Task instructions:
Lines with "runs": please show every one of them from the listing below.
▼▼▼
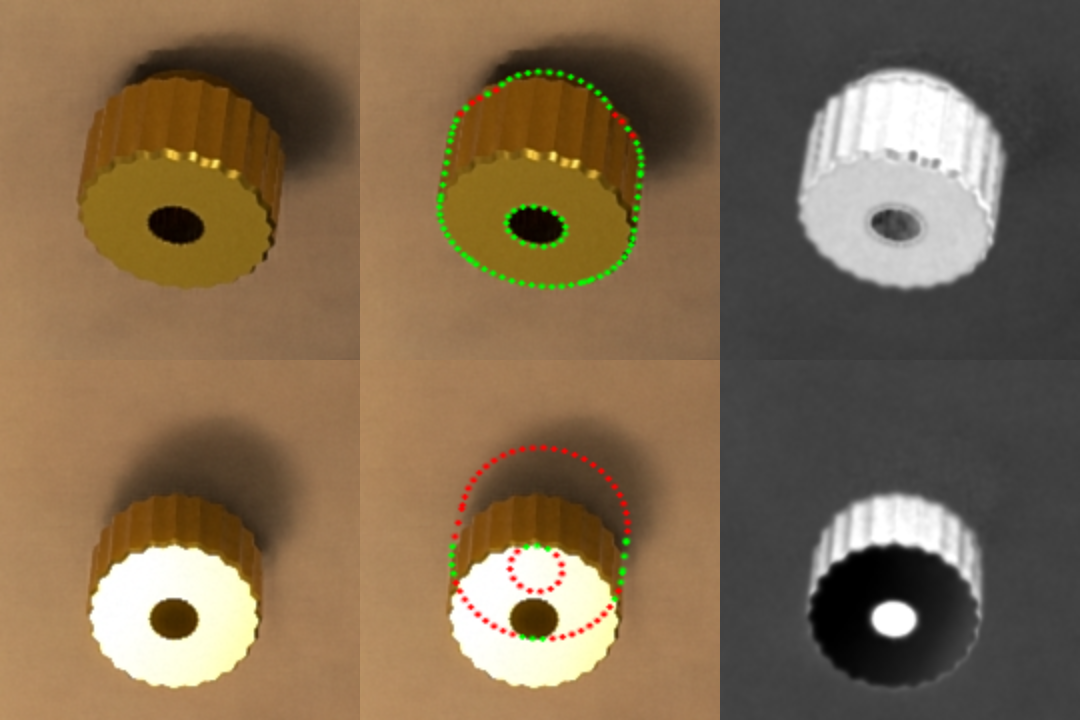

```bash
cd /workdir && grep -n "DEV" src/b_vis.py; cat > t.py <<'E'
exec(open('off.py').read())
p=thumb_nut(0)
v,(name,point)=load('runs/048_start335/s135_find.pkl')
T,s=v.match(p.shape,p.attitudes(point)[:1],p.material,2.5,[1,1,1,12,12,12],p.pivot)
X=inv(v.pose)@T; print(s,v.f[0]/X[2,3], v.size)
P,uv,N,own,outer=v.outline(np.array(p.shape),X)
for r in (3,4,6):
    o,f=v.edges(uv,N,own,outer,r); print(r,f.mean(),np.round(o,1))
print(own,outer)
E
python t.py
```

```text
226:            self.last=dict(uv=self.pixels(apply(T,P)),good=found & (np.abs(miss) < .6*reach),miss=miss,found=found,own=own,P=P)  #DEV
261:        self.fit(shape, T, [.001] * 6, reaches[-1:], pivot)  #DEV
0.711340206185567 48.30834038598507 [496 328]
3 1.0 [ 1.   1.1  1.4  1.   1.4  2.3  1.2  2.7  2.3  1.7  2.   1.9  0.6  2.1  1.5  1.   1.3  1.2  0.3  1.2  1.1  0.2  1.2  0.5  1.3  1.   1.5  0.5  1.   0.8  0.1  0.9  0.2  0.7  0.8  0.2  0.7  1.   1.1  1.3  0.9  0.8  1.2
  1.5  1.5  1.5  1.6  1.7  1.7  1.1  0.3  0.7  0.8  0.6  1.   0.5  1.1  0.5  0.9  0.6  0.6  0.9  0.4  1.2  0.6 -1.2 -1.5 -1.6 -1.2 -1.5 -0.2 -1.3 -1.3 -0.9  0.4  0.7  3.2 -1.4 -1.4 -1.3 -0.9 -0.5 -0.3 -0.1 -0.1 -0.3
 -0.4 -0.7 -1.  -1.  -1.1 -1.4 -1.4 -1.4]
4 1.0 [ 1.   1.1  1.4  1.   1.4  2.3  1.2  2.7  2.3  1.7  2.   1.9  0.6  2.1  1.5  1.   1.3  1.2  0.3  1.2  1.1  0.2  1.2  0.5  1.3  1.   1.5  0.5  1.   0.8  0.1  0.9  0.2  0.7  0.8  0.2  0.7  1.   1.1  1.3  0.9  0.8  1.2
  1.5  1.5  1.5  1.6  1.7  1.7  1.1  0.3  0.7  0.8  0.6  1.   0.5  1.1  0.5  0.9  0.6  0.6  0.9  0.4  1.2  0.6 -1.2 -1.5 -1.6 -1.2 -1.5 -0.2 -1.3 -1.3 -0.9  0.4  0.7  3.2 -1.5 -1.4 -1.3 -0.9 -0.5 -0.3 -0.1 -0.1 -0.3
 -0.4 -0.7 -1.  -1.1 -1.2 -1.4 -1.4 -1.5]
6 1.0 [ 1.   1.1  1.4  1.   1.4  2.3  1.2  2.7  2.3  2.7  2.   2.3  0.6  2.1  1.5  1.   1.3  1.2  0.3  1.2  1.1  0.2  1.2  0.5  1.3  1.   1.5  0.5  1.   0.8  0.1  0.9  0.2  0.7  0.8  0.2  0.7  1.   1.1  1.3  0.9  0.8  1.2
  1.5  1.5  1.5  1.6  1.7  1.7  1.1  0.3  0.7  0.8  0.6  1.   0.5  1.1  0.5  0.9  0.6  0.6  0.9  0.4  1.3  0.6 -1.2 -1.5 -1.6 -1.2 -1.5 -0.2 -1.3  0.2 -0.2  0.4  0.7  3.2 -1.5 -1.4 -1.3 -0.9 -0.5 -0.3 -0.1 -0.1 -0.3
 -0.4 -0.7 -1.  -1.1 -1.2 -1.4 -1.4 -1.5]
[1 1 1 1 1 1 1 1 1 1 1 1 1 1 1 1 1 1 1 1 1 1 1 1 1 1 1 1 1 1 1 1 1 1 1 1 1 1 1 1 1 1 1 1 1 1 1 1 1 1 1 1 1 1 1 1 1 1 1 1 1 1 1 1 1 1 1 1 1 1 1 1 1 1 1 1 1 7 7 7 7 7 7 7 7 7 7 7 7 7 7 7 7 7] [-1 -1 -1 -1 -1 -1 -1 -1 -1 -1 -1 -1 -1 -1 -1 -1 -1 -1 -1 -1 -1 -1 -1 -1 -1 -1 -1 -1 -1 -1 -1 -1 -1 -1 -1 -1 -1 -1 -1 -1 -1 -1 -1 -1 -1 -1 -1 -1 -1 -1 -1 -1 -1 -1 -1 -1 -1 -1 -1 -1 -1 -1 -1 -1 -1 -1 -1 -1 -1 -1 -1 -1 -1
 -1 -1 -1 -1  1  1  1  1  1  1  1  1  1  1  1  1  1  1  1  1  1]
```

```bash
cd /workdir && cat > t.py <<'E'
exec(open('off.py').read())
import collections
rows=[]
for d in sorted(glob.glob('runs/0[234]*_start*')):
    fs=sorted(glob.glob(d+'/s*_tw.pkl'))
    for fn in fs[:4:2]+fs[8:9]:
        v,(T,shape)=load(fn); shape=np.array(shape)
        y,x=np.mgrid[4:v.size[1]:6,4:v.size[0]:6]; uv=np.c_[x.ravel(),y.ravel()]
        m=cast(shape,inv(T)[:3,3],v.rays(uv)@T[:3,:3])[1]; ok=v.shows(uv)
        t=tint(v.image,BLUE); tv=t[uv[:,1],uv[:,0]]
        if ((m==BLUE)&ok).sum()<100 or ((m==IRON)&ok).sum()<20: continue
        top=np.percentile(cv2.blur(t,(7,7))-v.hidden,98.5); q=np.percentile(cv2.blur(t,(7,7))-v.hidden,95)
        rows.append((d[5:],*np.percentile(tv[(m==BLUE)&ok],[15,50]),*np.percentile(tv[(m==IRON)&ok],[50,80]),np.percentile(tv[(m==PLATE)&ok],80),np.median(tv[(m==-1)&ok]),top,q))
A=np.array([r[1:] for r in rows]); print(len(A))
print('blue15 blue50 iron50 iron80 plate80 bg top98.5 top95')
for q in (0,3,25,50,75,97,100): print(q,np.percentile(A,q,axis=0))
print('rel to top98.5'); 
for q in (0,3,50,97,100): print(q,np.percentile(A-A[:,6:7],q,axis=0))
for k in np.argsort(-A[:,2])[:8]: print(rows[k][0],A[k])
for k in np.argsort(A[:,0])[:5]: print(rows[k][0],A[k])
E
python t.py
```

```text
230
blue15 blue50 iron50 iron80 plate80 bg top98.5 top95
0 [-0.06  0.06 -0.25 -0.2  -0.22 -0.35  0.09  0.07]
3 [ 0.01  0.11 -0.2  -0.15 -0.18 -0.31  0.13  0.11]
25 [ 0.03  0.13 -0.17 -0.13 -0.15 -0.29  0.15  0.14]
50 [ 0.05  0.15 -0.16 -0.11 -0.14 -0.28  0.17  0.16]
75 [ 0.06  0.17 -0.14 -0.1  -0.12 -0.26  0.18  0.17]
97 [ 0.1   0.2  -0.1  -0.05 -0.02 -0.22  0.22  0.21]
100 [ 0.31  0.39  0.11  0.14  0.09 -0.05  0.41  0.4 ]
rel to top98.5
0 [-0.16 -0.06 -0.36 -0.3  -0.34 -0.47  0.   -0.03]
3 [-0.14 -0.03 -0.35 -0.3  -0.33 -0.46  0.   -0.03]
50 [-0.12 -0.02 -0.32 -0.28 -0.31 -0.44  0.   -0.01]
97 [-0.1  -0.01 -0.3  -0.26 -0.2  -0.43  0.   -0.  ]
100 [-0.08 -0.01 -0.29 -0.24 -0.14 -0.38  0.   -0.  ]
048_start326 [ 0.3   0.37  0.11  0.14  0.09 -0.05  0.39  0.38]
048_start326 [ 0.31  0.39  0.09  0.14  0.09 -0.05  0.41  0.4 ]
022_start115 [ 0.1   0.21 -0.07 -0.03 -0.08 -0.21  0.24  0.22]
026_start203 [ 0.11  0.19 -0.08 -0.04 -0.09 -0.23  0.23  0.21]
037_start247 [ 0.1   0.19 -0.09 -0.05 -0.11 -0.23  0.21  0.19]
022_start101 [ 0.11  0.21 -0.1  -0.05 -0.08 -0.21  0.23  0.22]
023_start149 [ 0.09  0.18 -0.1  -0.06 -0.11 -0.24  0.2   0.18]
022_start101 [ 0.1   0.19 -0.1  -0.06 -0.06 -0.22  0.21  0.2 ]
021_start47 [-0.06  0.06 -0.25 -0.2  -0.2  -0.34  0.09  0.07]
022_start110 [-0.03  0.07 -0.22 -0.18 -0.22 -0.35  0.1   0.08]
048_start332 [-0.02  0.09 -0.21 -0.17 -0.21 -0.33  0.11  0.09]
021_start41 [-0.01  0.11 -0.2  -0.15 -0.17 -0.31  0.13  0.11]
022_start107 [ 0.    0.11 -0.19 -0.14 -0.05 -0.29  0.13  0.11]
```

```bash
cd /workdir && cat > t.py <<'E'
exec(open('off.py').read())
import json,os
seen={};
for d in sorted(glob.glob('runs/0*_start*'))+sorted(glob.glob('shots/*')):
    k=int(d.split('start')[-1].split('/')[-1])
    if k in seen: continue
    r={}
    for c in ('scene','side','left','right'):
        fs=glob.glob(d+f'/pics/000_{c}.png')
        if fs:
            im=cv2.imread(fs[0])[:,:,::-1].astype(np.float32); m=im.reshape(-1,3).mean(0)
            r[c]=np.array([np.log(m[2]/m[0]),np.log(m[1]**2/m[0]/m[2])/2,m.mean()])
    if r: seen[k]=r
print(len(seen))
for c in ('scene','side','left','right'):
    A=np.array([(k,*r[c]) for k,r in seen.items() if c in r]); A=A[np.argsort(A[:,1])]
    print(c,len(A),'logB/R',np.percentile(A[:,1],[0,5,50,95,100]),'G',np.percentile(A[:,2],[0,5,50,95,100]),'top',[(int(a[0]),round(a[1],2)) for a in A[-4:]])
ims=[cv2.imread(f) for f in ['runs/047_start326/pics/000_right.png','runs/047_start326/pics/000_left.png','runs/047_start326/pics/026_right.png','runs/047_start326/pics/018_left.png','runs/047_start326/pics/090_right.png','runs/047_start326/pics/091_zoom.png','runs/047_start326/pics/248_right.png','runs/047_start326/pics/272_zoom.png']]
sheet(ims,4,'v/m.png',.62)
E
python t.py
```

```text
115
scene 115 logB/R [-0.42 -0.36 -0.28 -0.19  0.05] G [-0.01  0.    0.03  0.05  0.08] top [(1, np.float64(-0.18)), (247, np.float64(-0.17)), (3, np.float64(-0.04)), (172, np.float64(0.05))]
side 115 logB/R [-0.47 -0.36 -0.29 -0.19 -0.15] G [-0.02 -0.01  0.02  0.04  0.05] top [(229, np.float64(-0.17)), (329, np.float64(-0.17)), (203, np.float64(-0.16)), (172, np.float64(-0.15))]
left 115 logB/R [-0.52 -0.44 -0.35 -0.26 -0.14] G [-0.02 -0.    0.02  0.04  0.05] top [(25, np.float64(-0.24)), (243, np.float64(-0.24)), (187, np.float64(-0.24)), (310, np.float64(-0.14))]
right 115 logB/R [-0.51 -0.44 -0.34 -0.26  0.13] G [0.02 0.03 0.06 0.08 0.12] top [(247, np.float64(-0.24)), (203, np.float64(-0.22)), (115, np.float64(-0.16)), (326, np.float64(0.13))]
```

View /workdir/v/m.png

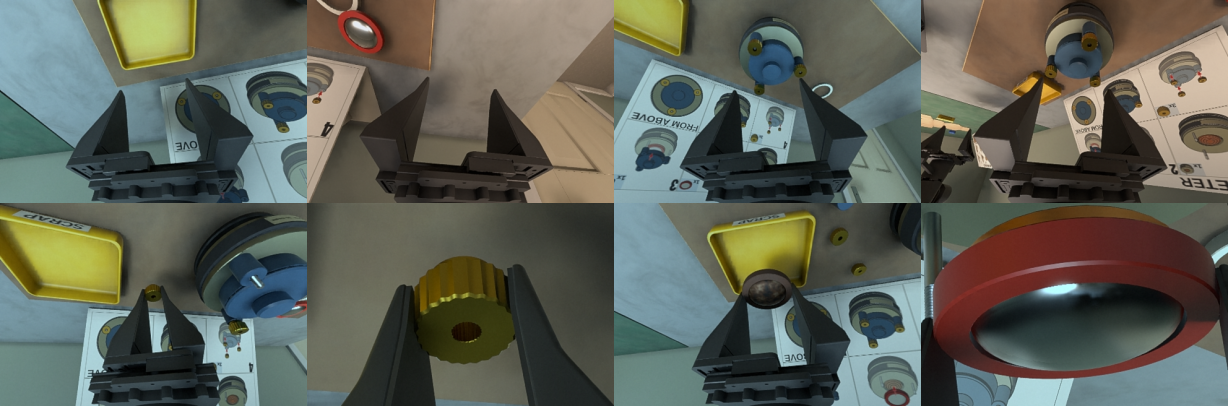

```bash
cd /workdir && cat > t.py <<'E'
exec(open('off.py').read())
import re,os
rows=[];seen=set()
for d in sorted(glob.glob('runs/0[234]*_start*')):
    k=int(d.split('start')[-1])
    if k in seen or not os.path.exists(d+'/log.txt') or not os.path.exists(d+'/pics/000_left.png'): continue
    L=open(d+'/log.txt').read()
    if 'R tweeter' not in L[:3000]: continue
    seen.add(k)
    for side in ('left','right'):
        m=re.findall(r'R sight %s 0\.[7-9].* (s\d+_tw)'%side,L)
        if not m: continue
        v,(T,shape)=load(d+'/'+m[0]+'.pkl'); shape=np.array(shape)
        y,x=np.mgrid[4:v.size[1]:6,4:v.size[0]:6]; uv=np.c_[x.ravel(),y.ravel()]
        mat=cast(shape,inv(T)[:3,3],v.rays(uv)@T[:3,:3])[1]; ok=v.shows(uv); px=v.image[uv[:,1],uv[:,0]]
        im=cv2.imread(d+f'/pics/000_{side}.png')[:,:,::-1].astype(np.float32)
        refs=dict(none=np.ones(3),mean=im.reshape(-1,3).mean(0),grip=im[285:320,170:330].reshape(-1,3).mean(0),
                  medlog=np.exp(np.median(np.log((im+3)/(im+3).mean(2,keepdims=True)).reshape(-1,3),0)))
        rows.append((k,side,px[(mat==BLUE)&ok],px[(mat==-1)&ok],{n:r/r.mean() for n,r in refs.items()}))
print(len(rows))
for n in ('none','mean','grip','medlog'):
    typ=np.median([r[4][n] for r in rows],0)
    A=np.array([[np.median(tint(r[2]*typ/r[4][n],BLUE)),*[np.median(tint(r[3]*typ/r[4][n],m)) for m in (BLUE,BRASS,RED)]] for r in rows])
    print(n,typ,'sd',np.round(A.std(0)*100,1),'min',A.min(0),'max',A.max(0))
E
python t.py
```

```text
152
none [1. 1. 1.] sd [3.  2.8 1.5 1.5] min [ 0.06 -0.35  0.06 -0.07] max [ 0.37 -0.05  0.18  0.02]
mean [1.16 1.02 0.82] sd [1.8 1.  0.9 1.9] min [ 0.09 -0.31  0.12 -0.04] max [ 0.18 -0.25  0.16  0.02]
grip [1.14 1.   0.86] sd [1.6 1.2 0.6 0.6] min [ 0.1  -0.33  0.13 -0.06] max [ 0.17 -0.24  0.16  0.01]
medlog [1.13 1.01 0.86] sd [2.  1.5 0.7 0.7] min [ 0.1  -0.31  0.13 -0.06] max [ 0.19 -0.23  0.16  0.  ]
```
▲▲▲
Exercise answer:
v,(name,point)=load('runs/048_start335/s135_find.pkl')
for d in sorted(glob.glob('runs/0[234]*_start*')):
for d in sorted(glob.glob('runs/0*_start*'))+sorted(glob.glob('shots/*')):
ims=[cv2.imread(f) for f in ['runs/047_start326/pics/000_right.png','runs/047_start326/pics/000_left.png','runs/047_start326/pics/026_right.png','runs/047_start326/pics/018_left.png','runs/047_start326/pics/090_right.png','runs/047_start326/pics/091_zoom.png','runs/047_start326/pics/248_right.png','runs/047_start326/pics/272_zoom.png']]
for d in sorted(glob.glob('runs/0[234]*_start*')):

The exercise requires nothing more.